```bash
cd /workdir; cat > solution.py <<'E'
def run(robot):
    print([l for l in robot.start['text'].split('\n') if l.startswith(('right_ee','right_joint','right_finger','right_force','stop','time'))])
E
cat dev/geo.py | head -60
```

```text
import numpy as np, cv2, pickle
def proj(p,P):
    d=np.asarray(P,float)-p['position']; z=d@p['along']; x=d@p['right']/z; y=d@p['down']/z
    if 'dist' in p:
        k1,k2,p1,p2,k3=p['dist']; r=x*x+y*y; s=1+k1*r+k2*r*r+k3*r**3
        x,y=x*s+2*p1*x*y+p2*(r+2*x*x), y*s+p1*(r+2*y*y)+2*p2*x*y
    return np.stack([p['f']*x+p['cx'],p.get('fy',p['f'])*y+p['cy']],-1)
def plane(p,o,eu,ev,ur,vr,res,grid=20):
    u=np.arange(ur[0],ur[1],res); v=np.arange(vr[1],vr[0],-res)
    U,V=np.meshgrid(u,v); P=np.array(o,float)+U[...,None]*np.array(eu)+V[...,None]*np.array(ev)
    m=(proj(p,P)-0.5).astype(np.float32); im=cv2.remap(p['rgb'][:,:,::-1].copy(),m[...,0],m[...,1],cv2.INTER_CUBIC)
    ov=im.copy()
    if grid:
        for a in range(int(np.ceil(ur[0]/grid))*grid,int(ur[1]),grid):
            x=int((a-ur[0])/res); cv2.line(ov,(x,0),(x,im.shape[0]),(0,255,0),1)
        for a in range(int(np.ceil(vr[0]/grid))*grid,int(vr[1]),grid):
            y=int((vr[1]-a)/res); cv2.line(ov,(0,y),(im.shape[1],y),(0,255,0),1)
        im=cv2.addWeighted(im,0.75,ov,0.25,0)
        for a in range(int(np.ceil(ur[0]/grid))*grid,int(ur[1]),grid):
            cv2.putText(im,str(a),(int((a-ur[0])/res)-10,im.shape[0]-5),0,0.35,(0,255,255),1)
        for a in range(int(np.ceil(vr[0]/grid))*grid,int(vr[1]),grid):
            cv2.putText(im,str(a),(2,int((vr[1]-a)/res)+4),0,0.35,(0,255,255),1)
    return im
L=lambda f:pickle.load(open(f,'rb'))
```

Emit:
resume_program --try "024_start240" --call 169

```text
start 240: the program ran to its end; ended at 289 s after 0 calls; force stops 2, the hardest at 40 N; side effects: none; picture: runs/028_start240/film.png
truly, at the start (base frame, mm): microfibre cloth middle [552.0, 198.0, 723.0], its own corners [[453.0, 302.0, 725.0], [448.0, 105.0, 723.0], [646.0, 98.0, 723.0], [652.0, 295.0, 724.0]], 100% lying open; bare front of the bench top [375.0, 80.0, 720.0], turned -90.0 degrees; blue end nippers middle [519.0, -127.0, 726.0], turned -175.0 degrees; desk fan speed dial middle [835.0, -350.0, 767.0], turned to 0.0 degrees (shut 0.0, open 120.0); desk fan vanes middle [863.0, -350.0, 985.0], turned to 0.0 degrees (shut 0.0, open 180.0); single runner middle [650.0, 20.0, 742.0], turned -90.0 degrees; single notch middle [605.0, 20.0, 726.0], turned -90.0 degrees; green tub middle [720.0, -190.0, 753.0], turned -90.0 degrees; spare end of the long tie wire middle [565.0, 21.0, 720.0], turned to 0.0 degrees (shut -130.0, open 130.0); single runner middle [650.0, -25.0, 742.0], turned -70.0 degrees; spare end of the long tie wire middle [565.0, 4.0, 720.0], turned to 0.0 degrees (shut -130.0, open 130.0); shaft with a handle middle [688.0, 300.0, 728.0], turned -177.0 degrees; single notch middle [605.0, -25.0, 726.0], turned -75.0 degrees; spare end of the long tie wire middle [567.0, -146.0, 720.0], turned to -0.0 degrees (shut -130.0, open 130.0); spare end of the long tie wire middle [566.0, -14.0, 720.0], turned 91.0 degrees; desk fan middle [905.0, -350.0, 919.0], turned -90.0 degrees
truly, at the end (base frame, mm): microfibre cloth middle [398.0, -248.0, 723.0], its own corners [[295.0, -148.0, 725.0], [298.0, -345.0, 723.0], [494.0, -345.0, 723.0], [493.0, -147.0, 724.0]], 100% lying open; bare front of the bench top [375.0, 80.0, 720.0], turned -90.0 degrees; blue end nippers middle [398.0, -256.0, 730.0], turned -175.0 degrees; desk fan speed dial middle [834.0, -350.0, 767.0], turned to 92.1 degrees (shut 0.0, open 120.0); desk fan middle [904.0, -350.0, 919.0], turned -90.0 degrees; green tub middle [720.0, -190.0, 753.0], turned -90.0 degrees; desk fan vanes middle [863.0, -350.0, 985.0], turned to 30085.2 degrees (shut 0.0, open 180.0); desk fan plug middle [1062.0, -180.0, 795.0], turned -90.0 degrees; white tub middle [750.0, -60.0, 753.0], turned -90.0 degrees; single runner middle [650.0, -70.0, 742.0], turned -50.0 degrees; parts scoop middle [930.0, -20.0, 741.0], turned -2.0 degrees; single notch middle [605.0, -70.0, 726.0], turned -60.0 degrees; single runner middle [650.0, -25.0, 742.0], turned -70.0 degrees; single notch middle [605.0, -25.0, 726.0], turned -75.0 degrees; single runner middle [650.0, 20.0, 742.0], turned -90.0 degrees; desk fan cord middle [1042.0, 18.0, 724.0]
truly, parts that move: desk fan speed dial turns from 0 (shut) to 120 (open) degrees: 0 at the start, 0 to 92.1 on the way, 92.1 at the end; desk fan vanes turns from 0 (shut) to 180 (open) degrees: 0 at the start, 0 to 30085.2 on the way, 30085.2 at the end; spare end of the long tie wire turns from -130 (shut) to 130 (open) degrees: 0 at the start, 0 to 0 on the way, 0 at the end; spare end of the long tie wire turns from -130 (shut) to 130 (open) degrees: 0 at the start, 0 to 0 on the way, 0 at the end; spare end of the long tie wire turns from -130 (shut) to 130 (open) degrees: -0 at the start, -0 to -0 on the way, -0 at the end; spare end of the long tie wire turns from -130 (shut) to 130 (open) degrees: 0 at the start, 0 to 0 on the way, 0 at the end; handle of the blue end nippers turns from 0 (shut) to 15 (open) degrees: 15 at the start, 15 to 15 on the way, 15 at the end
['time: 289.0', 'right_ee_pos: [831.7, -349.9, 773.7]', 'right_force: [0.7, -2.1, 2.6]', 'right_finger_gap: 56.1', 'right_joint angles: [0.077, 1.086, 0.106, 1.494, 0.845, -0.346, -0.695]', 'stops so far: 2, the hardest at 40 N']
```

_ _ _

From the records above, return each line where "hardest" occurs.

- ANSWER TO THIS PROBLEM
start 240: the program ran to its end; ended at 289 s after 0 calls; force stops 2, the hardest at 40 N; side effects: none; picture: runs/028_start240/film.png
['time: 289.0', 'right_ee_pos: [831.7, -349.9, 773.7]', 'right_force: [0.7, -2.1, 2.6]', 'right_finger_gap: 56.1', 'right_joint angles: [0.077, 1.086, 0.106, 1.494, 0.845, -0.346, -0.695]', 'stops so far: 2, the hardest at 40 N']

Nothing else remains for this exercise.